Nous avons vu bien souvent à l’oeuvre le Père Fissiaux dans notre société d’agriculture, où il tenait une si large place et où il exerçait une si légitime influence. Il était toujours prêt à payer de sa personne, et j’aime à me souvenir que je ne faisais jamais appel en vain à son expérience et à ses lumières.

S’agissait-il d’organiser une exposition départementale, il nous donnait son plus large concours et nous offrait, pour nous seconder, les éléments nombreux dont il disposait. Il se multipliait dans les commissions d’organisation.

Il allait partout visiter les fermes importantes, examinant avec le plus grand soin, les bêtes de choix et les meilleurs instruments agricoles. Aussi fut-il le premier interlocuteur dans le Midi, des batteuses à vapeur qu’il fit fonctionner dans les départements des Bouches-du-Rhône et du Var, à l’aide de son jeune personnel. C’est à lui aussi que revient l’honneur d’avoir importé dans notre département les meilleures racines d’animaux de l’espèce ovine et de l’espèce bovine.

Dès l’institution des concours généraux de notre zone, nous le trouvons comme exposant et lauréat, au primer concours agricole d’Avignon.

En 1864, au concours régional de Marseille, il se consacre, avec l’activité et le dévouement que vous lui connaissiez, à l’installation matérielle de cette remarquable exhibition, et nous le voyons cueillir dans cette grande solennité agricole une ample moisson de médailles et de couronnes.

Aussi, le Ministre de l’Agriculture le désigne t-il comme membre du jury dans plusieurs concours de la région.

Qu’il soit juge ou jugé, sa notoriété agricole s’accentue chaque jour davantage.

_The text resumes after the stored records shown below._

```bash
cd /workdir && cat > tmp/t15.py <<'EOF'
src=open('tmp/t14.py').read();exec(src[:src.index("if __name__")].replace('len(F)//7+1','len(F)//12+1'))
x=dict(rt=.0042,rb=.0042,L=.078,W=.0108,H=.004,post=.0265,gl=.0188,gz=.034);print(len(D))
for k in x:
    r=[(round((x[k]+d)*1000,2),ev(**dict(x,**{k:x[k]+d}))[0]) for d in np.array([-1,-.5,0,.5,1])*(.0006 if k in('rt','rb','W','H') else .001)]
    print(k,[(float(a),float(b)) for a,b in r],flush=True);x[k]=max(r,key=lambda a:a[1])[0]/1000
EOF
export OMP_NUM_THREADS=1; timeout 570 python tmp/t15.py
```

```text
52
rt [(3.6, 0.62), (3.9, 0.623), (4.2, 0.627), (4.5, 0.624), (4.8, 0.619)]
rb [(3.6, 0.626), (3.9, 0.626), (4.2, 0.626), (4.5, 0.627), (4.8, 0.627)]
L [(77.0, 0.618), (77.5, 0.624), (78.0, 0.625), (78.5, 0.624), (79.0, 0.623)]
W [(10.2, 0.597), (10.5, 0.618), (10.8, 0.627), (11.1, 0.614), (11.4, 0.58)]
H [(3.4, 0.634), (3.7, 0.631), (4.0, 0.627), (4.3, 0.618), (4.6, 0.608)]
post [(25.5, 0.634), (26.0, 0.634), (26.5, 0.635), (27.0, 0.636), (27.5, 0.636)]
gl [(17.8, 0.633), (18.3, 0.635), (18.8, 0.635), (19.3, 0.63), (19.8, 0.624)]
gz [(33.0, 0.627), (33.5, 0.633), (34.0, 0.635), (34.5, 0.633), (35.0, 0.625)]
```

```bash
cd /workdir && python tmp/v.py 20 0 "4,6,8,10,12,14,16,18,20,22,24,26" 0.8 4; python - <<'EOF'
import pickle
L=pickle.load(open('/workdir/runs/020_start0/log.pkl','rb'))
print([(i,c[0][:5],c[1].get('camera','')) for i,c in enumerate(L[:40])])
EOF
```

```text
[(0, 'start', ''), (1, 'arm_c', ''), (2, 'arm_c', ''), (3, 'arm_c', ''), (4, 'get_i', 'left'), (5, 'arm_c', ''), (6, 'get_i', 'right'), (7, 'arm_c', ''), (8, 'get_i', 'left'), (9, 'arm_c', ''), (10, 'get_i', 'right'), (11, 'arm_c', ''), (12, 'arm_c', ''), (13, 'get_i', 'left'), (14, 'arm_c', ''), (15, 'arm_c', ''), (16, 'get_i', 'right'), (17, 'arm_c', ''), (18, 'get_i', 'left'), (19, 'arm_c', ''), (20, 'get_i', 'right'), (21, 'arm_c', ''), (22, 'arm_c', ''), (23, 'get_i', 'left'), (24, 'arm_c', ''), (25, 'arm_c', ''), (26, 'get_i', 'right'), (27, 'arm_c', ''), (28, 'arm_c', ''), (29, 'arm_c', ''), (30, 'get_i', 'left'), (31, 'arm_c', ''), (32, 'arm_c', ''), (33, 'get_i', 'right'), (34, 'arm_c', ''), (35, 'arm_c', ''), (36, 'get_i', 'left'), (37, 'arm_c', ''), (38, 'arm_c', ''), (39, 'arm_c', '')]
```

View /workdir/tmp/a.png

J’avais, Messieurs, cette année encore (en mai 1867), l’honneur de faire partie avec lui du jury du Concours Régional de Carcassonne. L’abbé Fissiaux (nous l’appelions toujours ainsi) sentait déjà les atteintes de la maladie qui devait l’emporter ; il n’hésita pas cependant à accepter le mandat que S.E le Ministre de l’Agriculture avait bien voulu lui confier ; mais dans la nuit même qui suivit son arrivée, il fut atteint par une sorte d’étouffement qui manqua nous l’enlever, et qui le tint plusieurs jours alité. Je me souviens que dans une des visites que nous le faisions, il me dit :

Mon cher président, je mourrai ainsi, et vous apprendrez un jour ma mort au moment où vous y penserez le moins.

Fin.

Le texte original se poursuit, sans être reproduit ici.